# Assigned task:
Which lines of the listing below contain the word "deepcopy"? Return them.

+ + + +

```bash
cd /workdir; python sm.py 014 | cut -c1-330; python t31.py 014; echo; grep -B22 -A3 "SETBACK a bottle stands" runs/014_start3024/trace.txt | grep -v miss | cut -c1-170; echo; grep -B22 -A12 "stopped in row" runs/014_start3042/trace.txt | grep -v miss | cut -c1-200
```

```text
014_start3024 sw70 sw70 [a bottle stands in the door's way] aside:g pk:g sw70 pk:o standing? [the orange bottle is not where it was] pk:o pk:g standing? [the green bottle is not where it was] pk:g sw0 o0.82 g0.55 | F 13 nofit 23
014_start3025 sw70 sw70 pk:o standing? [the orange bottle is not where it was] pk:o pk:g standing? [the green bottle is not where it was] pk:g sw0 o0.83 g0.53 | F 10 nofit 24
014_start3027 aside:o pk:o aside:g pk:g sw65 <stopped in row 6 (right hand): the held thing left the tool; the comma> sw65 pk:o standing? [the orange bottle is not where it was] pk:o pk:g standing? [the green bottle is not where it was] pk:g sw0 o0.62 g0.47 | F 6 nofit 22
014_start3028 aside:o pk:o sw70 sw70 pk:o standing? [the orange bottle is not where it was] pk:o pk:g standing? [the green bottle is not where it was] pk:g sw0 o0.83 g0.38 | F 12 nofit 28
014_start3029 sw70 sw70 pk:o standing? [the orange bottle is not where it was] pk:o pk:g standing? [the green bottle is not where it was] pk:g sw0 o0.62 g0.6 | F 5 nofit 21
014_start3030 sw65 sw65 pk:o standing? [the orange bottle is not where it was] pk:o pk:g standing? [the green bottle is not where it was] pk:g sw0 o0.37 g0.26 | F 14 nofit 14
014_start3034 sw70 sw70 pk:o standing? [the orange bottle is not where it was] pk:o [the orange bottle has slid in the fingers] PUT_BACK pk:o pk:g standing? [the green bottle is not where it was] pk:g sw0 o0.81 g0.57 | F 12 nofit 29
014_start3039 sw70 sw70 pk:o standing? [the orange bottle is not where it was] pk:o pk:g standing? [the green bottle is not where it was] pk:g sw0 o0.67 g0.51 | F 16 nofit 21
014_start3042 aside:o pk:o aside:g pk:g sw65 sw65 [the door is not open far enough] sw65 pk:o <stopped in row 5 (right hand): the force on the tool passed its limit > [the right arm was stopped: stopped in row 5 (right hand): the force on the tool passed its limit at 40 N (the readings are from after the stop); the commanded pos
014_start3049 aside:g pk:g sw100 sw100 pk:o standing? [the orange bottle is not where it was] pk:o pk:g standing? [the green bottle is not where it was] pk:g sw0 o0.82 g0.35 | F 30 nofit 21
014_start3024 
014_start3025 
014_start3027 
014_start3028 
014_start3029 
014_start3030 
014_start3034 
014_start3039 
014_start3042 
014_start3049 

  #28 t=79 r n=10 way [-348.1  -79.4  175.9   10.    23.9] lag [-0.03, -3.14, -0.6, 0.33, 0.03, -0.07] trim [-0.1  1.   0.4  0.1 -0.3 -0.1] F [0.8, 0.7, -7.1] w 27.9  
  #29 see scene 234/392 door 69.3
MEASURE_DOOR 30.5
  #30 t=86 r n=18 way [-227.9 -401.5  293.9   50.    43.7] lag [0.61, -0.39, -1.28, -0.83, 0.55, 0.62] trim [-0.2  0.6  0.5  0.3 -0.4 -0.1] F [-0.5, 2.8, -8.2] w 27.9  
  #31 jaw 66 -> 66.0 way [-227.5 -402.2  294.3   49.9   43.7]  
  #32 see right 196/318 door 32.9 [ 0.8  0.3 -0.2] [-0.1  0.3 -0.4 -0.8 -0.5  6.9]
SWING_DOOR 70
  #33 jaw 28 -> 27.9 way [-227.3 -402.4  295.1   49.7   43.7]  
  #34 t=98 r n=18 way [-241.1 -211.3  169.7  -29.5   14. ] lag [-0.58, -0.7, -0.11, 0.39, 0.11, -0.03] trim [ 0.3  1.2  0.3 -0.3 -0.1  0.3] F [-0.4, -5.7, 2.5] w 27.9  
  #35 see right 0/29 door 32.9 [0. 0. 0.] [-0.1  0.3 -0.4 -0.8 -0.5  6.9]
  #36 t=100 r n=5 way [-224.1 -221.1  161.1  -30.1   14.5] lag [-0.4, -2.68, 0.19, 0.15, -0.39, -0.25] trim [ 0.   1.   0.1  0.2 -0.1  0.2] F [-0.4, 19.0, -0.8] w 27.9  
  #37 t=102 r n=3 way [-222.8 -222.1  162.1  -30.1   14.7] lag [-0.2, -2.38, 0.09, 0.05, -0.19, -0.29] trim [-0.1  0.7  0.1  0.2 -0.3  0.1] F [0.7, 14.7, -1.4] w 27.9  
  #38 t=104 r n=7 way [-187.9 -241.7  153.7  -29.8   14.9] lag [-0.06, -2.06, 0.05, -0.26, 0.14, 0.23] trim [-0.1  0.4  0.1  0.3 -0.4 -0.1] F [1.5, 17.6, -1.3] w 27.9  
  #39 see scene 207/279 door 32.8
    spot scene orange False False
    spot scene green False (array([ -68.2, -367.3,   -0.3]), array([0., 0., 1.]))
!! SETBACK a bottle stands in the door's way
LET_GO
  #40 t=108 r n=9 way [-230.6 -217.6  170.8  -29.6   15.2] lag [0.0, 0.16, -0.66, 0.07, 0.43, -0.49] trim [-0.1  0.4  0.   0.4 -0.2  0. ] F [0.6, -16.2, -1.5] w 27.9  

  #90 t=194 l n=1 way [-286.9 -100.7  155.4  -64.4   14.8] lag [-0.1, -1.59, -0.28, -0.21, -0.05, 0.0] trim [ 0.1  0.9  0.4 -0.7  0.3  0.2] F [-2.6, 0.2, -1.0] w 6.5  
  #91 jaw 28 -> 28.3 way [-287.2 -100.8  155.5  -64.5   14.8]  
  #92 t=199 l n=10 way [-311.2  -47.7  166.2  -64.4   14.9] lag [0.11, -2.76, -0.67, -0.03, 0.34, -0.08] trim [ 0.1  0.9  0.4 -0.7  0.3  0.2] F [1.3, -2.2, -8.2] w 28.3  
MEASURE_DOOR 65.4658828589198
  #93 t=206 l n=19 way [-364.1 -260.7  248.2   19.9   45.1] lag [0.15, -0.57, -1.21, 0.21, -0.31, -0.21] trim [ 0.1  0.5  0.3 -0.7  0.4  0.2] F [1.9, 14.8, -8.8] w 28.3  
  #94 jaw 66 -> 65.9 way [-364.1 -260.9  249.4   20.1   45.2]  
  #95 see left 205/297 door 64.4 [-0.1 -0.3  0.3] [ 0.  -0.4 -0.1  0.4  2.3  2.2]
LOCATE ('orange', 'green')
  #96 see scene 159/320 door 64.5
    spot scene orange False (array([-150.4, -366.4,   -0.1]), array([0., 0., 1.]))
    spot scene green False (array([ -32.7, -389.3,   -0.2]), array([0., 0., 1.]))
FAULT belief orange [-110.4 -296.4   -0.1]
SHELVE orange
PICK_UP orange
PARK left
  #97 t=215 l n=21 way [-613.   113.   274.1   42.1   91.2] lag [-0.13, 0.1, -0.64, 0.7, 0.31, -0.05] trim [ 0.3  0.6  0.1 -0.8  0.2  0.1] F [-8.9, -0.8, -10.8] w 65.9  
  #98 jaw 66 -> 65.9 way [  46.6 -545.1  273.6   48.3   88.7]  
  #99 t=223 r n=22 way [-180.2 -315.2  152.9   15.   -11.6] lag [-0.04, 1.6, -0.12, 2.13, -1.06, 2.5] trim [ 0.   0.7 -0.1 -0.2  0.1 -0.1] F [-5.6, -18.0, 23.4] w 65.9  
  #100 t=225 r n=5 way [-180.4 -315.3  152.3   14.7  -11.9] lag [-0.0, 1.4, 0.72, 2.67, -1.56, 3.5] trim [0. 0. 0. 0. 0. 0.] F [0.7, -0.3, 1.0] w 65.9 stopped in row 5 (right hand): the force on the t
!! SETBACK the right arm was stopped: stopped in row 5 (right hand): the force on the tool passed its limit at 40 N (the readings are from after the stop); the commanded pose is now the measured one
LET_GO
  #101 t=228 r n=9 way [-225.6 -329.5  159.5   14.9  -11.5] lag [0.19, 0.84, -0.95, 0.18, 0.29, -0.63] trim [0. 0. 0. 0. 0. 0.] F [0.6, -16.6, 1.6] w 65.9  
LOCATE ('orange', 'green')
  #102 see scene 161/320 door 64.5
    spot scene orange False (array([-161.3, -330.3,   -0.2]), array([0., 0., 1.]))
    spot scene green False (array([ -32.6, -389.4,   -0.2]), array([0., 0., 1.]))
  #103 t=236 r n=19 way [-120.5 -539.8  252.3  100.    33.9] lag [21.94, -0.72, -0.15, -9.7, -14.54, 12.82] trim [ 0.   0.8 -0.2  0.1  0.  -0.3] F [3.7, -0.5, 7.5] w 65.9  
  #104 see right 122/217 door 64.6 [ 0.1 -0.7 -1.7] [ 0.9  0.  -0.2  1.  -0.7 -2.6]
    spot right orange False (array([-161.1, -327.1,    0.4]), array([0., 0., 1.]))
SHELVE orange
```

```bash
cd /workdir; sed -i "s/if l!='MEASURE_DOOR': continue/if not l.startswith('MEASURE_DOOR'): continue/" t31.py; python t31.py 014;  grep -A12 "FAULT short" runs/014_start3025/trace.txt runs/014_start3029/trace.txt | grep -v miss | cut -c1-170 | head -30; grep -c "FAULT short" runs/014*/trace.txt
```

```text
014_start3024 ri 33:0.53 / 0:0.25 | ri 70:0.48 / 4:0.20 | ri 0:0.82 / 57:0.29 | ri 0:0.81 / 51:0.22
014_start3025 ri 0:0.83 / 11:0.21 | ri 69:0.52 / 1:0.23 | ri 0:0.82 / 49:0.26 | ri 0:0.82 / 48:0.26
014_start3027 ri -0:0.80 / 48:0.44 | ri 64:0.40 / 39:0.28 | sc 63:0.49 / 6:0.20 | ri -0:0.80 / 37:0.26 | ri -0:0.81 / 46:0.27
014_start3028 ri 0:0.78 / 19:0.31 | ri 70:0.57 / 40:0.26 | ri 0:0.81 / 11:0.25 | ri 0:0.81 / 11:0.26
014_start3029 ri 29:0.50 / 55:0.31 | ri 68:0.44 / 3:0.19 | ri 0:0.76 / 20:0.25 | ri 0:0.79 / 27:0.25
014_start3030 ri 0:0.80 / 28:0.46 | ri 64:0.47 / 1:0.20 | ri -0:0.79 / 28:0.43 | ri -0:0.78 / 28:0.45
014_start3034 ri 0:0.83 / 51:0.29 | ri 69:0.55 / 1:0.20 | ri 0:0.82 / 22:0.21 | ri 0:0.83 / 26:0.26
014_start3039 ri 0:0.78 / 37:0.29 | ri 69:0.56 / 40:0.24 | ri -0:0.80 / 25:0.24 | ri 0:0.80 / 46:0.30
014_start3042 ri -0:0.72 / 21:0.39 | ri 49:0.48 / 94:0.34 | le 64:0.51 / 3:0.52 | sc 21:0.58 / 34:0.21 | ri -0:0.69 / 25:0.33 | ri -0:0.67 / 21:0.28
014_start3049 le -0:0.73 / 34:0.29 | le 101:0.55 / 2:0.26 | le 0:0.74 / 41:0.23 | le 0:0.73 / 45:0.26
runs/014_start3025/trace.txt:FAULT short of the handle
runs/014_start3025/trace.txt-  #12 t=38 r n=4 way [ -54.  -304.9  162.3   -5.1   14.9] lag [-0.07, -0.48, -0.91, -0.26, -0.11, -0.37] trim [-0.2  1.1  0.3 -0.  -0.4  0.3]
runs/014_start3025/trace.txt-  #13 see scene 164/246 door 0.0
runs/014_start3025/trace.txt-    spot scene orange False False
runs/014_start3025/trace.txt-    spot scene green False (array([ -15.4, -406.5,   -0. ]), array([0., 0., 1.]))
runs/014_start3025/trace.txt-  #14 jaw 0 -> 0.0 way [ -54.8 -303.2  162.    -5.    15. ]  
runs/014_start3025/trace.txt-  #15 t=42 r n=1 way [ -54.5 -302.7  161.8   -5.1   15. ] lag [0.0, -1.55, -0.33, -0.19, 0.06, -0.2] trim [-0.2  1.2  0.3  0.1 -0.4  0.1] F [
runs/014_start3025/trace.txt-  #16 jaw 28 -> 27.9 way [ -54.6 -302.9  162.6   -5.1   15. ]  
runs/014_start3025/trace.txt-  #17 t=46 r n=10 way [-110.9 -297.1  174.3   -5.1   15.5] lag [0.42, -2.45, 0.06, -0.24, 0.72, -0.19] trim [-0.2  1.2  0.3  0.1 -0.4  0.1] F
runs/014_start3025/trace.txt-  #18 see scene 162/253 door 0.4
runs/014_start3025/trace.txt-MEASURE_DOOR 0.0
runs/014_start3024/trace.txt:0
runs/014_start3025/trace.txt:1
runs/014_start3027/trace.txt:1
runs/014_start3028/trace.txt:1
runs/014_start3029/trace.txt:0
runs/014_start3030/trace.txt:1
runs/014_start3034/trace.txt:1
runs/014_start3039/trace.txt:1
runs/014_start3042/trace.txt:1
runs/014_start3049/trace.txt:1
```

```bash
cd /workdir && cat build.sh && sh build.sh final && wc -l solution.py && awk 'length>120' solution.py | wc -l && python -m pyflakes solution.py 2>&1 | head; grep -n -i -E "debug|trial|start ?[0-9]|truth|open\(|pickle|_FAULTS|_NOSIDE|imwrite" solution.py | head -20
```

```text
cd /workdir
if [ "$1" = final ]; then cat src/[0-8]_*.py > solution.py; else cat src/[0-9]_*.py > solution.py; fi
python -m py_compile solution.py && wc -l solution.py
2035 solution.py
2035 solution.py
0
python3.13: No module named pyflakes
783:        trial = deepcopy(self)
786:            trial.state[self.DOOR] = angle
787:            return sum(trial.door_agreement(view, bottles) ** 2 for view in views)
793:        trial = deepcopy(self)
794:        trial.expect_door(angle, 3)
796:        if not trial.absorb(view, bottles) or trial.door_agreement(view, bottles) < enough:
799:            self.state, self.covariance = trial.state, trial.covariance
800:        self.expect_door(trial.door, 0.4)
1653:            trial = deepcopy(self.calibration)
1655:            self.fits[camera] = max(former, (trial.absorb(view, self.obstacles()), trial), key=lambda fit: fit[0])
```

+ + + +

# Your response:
783:        trial = deepcopy(self)
793:        trial = deepcopy(self)
1653:            trial = deepcopy(self.calibration)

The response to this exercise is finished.